As I previously explained, the vertices converge to a point (the centroid, i.e. (a+b+c)/3), but they do *not* converge to an equilateral triangle. The shape of the triangle is preserved by each step (i.e., the triangles are all similar to each other). Each step scales the triangle by 1/2 and rotates it by 180 degrees about the centroid. It is *not* reflected. Reversing a step is identical, except it is scaled by 2 rather than 1/2. Performing two consecutive steps scales by 1/4 with no rotation. The mappings of old vertices to corresponding new vertices are: a -> (b+c)/2 b -> (a+c)/2 c -> (a+b)/2 Consider the difference between the new a and the new b: (b+c)/2 - (a+c)/2 = (b-a)/2 In other words, the new difference is -1/2 times the old difference (a-b). The length is halved, and the vector is negated (i.e., it is rotated by 180 degrees). This also shows that the ratios of the edge lengths are preserved. For example, consider the ratio of a pair of edge lengths: |a-b| / |a-c| After one iteration, the new ratio is: |(b-a)/2| / |(c-a)/2| = |a-b| / |a-c| Since the edge length ratios never change, clearly the triangles retain their exact shape, and do not converge to equilateral (unless they were equilateral to begin with). You can easily see this by drawing a right triangle, and inside that triangle drawing the triangle formed by the midpoints of each edge (i.e., one iteration). The new triangle is clearly a right triangle, with the exact same shape as the original (but scaled by 1/2 and rotated by 180 degrees). So all triangles will be right triangles, and hence will not converge to an equilateral triangle. Tom Brad Klee writes:
The triangle inequality a+b>c transforms to 2b>0, and similar for cyclic permutation. If (a,b,c) are positive lengths, even if they do not satisfy the triangle inequality, they will after one iteration. Thereafter the lengths can be folded into a triangle (or it’s mirror image). Similarly, if (a,b,c) are positive angles, choose angular units where a+b+c=pi. All subsequent iterations preserve the sum, so each triple determines a unique triangle (again, up to reflection). By the limiting property, both sequences converge to equilateral.
Another possibility is:
a = (a+b+c)/3 b = [(a*b)^(1/2)+(b*c)^(1/2)+(c*d)^(1/2)]/3 c = (a*b*c)^(1/3)

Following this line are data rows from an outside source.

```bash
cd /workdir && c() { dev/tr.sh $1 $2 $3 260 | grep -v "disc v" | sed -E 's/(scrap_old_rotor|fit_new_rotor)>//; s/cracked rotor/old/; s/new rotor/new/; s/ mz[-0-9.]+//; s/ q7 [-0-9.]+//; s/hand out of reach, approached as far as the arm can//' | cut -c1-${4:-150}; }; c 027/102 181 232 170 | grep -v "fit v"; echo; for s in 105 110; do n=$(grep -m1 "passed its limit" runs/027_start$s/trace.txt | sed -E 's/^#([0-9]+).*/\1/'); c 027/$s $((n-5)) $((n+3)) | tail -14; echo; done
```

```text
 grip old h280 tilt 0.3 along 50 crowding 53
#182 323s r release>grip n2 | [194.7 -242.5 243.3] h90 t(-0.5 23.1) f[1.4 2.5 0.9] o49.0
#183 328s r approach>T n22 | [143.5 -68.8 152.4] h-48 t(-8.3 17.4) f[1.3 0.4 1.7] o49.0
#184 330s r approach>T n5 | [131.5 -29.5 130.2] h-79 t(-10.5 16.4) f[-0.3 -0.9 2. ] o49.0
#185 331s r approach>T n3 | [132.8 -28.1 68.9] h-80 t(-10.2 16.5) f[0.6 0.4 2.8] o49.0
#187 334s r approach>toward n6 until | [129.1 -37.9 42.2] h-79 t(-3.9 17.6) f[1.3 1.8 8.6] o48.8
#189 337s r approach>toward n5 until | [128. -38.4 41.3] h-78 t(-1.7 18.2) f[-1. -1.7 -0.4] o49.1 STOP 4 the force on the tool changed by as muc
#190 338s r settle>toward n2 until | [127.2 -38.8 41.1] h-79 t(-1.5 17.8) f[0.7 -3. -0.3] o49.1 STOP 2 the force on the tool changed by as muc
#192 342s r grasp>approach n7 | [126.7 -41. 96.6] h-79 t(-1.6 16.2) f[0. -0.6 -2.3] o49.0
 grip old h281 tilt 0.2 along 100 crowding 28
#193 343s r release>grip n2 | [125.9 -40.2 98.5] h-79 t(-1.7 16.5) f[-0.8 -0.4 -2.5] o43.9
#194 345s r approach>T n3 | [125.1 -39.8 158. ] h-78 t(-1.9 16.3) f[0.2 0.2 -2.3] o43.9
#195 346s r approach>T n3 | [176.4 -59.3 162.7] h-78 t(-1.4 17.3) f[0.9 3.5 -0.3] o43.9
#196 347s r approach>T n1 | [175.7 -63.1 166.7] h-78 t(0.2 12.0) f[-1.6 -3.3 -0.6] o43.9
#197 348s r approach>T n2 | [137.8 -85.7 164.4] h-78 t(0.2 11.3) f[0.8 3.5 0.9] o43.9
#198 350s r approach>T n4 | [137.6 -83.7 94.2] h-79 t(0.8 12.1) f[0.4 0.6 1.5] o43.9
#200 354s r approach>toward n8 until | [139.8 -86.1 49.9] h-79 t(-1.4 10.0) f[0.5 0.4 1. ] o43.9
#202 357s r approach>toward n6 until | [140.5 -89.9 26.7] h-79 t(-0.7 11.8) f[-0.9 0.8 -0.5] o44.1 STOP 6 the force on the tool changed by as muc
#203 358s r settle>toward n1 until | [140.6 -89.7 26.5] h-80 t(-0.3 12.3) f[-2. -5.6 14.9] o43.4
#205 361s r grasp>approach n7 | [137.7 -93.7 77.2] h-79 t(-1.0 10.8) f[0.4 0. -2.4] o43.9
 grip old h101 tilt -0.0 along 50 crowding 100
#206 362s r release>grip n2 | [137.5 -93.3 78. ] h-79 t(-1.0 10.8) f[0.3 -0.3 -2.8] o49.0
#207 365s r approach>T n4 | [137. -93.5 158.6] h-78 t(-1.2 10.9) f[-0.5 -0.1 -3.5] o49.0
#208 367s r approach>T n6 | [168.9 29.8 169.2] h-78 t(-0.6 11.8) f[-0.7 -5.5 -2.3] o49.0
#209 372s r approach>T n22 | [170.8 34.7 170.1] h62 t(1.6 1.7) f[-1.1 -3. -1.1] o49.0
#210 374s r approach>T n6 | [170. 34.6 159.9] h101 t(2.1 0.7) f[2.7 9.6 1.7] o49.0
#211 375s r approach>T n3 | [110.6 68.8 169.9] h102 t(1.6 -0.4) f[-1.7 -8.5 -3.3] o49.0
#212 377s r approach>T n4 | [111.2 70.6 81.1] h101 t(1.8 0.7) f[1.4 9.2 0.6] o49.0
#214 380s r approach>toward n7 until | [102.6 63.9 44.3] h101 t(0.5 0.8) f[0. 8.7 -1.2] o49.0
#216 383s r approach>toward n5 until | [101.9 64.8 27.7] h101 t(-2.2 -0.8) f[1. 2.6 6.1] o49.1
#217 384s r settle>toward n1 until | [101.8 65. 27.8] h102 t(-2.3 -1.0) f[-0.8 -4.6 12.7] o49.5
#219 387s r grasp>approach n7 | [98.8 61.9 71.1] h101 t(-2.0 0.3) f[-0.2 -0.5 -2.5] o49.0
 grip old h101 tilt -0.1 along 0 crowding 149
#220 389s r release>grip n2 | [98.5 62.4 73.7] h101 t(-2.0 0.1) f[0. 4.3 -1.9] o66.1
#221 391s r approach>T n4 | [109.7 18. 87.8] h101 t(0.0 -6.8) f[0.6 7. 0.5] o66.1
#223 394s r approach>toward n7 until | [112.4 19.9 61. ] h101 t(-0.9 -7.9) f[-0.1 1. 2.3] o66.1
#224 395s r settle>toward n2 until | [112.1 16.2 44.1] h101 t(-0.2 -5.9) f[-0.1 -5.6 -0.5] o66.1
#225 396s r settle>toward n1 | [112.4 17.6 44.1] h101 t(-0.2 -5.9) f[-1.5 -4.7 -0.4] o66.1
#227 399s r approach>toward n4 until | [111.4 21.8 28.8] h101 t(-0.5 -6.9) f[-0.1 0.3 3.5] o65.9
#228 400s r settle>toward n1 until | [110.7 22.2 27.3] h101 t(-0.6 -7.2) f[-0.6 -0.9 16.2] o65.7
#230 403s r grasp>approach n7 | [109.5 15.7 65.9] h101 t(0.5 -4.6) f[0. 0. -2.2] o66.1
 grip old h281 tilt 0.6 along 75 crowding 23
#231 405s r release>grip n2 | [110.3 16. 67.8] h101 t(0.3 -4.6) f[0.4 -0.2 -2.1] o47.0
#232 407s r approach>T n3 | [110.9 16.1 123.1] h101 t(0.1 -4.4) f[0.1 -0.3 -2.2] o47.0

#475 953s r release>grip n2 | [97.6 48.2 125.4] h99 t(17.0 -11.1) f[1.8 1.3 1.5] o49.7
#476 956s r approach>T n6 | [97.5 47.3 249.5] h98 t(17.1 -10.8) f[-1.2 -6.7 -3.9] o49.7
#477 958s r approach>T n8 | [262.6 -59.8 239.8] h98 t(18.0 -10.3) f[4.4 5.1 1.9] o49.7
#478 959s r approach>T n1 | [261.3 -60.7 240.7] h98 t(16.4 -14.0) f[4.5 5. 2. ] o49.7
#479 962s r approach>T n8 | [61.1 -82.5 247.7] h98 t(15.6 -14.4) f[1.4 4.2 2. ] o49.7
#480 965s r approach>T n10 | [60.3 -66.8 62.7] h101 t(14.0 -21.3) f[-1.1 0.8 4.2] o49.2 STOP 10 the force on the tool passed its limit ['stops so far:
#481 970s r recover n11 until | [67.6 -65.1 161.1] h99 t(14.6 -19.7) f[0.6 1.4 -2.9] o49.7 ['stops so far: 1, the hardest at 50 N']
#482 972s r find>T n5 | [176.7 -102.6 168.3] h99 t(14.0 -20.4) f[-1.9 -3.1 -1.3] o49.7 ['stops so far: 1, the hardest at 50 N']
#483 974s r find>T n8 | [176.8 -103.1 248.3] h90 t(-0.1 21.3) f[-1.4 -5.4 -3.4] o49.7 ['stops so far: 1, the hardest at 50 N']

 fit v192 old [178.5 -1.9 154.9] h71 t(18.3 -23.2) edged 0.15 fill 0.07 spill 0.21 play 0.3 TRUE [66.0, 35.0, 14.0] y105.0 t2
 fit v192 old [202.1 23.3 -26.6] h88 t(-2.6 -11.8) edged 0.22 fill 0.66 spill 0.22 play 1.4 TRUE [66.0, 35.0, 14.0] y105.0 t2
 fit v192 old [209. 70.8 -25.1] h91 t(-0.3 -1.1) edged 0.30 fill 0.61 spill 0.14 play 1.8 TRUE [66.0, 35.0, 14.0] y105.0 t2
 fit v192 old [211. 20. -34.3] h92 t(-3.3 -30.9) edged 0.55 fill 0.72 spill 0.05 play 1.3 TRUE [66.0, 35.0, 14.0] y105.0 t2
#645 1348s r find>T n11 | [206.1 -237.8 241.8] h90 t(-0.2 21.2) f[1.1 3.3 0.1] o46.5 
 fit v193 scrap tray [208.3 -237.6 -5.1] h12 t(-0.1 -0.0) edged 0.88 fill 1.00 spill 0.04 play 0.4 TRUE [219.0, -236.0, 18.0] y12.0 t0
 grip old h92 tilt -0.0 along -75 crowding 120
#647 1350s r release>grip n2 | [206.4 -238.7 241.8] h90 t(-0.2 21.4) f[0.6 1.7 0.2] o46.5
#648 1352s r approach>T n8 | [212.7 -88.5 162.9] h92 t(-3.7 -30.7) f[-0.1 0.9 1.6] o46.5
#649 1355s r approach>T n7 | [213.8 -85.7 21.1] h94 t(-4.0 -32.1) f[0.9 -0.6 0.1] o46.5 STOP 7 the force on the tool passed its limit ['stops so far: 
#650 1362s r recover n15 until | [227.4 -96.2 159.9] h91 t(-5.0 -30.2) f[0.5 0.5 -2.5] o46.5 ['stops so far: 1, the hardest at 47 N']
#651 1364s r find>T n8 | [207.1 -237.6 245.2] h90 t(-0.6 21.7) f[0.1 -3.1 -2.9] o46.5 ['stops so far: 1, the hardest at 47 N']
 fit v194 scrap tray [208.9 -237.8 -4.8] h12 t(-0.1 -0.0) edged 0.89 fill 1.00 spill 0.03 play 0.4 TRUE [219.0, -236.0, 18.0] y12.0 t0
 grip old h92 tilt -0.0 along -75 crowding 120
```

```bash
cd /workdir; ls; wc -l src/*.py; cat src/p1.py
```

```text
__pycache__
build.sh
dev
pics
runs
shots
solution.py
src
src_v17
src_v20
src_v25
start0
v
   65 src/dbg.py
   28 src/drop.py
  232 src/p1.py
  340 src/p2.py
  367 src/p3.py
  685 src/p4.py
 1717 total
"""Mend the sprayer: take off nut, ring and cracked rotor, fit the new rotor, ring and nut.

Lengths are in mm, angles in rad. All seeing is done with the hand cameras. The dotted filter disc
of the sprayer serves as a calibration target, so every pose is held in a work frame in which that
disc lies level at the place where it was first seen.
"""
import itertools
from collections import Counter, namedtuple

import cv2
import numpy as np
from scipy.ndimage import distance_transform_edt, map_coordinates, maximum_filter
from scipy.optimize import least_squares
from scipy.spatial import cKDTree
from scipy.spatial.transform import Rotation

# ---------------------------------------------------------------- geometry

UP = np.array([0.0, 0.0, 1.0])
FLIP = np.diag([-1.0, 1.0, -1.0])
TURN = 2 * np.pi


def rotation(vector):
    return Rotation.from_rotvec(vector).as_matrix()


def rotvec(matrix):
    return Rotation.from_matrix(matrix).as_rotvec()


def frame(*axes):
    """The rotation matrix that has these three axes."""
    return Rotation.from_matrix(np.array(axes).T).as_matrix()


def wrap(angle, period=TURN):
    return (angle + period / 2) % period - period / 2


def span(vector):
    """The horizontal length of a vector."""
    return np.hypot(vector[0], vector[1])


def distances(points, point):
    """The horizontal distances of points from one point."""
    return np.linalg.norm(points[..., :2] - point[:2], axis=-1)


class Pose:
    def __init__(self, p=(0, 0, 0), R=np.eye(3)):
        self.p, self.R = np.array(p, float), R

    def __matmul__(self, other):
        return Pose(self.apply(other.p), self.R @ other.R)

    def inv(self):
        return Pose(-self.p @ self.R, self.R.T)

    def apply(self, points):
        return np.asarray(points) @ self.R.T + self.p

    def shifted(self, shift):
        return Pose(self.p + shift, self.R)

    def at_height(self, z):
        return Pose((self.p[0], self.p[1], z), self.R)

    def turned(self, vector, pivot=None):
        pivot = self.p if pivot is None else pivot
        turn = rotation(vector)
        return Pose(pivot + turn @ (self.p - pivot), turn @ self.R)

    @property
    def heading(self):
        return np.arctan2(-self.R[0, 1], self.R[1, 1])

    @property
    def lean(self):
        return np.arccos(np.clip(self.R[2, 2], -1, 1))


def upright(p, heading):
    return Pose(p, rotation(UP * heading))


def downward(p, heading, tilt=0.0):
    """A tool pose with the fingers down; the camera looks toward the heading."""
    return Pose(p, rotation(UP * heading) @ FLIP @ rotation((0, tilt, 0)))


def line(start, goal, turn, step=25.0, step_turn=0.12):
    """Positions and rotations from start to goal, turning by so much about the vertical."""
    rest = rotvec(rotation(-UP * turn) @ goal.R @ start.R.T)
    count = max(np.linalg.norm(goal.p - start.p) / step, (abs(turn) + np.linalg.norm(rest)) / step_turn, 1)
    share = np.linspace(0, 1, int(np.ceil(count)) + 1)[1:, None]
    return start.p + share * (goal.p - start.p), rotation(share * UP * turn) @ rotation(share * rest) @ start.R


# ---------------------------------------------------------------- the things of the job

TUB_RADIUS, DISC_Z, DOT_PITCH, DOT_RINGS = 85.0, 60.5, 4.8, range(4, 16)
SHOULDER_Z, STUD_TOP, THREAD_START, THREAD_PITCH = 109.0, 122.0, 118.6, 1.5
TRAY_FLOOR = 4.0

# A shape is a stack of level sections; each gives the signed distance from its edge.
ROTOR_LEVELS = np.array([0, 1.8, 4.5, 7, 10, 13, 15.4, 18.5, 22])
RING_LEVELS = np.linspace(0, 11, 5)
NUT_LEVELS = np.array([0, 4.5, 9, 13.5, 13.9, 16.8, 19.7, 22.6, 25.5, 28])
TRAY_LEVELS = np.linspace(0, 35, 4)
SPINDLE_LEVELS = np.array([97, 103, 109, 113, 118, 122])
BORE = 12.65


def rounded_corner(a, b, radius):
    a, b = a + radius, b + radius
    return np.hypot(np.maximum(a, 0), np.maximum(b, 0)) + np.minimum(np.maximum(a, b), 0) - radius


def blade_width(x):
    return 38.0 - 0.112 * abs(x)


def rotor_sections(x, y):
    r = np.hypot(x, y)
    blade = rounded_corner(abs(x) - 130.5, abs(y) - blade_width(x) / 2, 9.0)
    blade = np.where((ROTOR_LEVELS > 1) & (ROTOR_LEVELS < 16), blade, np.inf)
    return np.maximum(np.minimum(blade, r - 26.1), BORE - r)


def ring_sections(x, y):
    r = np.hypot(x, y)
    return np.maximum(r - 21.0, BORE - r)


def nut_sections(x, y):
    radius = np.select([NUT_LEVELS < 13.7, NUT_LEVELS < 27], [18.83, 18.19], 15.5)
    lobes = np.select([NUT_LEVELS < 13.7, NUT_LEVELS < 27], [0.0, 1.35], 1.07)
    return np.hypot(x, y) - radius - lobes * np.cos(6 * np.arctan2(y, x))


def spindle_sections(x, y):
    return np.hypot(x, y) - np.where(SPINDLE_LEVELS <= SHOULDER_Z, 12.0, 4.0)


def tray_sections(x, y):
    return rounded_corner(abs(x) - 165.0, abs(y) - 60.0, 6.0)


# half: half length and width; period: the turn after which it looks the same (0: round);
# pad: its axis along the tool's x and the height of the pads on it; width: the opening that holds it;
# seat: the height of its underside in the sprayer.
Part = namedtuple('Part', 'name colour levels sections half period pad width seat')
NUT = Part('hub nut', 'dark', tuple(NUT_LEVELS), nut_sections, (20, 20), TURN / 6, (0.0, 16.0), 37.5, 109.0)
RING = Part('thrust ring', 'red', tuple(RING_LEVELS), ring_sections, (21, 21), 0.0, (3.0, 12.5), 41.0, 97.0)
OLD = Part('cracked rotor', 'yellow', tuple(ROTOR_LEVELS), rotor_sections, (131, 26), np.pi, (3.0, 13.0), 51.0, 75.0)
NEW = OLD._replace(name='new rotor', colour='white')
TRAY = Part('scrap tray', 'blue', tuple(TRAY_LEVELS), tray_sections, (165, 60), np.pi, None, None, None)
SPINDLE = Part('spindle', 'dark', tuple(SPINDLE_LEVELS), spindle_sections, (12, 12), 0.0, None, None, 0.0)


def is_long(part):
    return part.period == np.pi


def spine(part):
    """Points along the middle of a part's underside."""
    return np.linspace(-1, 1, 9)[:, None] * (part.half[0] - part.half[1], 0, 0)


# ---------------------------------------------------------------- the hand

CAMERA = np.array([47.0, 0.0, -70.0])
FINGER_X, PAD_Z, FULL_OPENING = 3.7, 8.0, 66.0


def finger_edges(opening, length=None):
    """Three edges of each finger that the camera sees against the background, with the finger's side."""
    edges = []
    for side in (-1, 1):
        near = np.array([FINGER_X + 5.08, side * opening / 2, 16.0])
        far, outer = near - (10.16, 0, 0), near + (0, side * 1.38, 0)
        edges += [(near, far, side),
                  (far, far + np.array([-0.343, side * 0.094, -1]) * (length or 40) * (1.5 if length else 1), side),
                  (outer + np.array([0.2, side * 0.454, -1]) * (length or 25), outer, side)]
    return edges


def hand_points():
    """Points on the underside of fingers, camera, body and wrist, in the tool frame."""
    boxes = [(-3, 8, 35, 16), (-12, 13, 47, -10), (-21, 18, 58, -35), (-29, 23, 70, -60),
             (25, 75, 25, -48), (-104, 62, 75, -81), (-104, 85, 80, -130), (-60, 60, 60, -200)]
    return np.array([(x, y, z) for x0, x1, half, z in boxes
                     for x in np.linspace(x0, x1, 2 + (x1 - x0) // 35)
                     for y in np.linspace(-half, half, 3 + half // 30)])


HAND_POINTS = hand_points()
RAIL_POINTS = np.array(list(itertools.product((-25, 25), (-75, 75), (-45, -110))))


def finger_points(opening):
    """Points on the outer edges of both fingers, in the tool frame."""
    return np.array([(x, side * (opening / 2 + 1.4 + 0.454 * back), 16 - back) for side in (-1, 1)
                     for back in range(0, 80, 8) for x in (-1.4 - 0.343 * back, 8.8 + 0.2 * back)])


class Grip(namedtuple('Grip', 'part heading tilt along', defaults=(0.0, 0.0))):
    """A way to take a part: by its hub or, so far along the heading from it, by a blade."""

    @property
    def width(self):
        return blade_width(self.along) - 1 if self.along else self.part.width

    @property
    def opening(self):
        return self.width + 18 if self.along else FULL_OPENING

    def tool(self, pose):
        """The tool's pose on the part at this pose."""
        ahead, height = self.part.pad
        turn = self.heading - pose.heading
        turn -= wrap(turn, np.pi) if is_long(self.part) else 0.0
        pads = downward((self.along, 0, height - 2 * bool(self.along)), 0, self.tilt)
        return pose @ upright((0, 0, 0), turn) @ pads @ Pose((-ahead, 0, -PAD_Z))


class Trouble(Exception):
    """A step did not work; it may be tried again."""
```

Is this the best generalization of the agm to three (or more) variables? Does it even converge?
—Brad
On Sep 18, 2020, at 12:03 AM, Henry Baker <hbaker1@pipeline.com> wrote:
Suppose we have a set of 3 distinct numbers, {a,b,c}.
Then averaging them in pairs preserves distinctness: {(a+b)/2,(b+c)/2,(c+a)/2}.
Proof: assume not, e.g., (a+b)/2=(b+c)/2 => a=c. Contradiction. QED.
So we can go backwards:
{a,b,c} => {a+b-c,b+c-a,c+a-b}
So, {(a+b)/2,(b+c)/2,(c+a)/2} => {(a+b+b+c-c-a)/2=b,(b+c+c+a-a-b)/2=c,(c+a+a+b-b-c)/2=a}
Note also that 'averaging' preserves the sum of the triple (hence its average): (a+b)/2+(b+c)/2+(c+a)/2=a+b+c. Thus, 'going forward' and 'going backwards' preserves this sum.
OK, so now let's iterate this averaging process N times.
I contend that this process makes the numbers more and more 'average'; i.e., all three converge towards the same number: (a+b+c)/3.
Yet, we can still recover our original 3 numbers by running the process backwards N times.
Even better, we can go backwards *further* than our original 3 numbers.
Curiously, if we start with {-1,0,1}, we get {-2^k,0,2^k}, for all k.
Note now that a,b,c need not be 'numbers'; they could be vectors of numbers, so we can play this game in higher dimensions. E.g., we can choose triples of (x,y) pairs to represent triangles, so does iterating them converge towards equilateral triangles?